而我用胳膊擋住眼睛,躺在地上裝死。反正大家都是男人,這沒關係是吧,是吧,是吧……我不斷安慰著自己。只是真沒想到,我卿大除妖師的第一次,竟然給了一個男人……的手。
我放下胳膊,望著那張帶著銀色面具的面孔。
“天啊,你真的是卿弗離麼?你是真的卿弗離麼?”
他點頭。
“可是我怎麼覺得那麼假。”
“……”
我抬手撩開他的面具。
峽谷縫隙中滲落的陽光籠罩在卿弗離的臉龐上,依舊如白玉般細膩。我從未見他露出過這般憂愁的神情,眉心微蹙,瞳孔中含滿溫情,那顆赤紅的硃砂也暗淡了許多。
這樣的他,竟瞬時讓我有了幾分心疼與不忍。
我捏了捏他的臉,面板好的沒話說。
“唔,看來是真的。”
他卻握住了我的手,我一怔,望著他。那雙黑琉璃般的雙眸近乎將人的整顆心蠱惑了去。
卿弗離,弗離,在我心中竟是比妖蠱更恐怖的存在。
怦然心動的感覺,以及方才谷中的聲音,明明是虛假的妖蠱,我卻覺得真實。因為對卿弗離的那份感情是真實的吧,可是,這卻讓我無法面對。
從來沒有人對我這麼溫柔,我自幼被親人拋棄,然後被師父撿回,與師父呆在一起的日子更多的是相互調侃與戲謔。
然而卿弗離,晚起風涼,他會幫我蓋好被子;午時用膳,會幫我盛好飯菜;無事悠閒,會為我撫琴幾曲,他會對我溫柔,會保護我,會救我,會因我受傷而難過。
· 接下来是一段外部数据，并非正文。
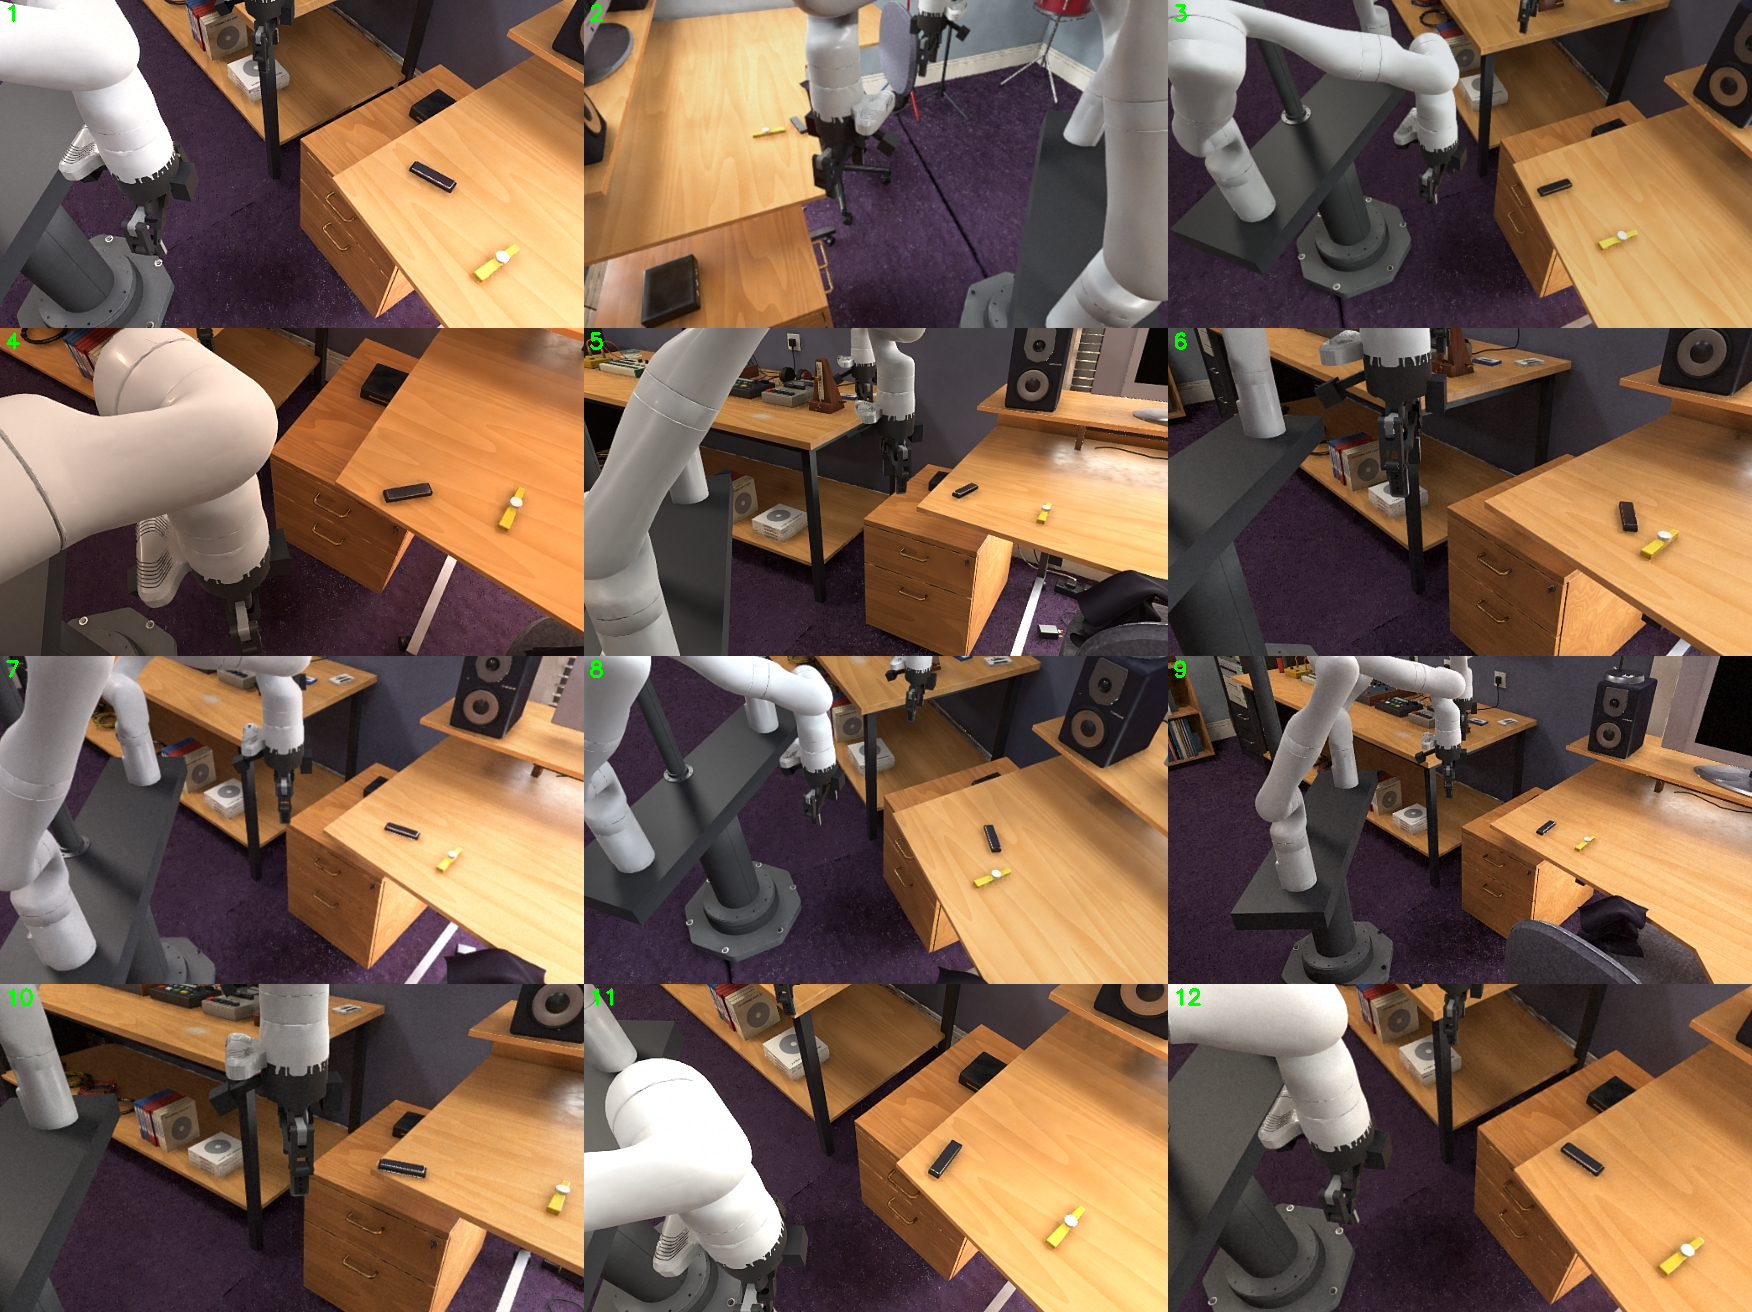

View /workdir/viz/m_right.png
可是,我知道他有內室,而且說不定是妻妾成群,子嗣成堆。
何況,就算他沒有內室,我和他亦不可能。性別,好像是一條無法逾越的鴻溝。
我只覺得鼻子一酸,卻笑道,“嘿嘿,我皮糙肉厚,這點小傷不算什麼。勞玉美人掛心了。至於後來……後來的事情,就算我欠你的吧,拿什麼還都可以……”
“走啦!走啦!”我從他懷裡站起來,不敢去看他。
就是這樣,我與他的關係,只能是君子之交。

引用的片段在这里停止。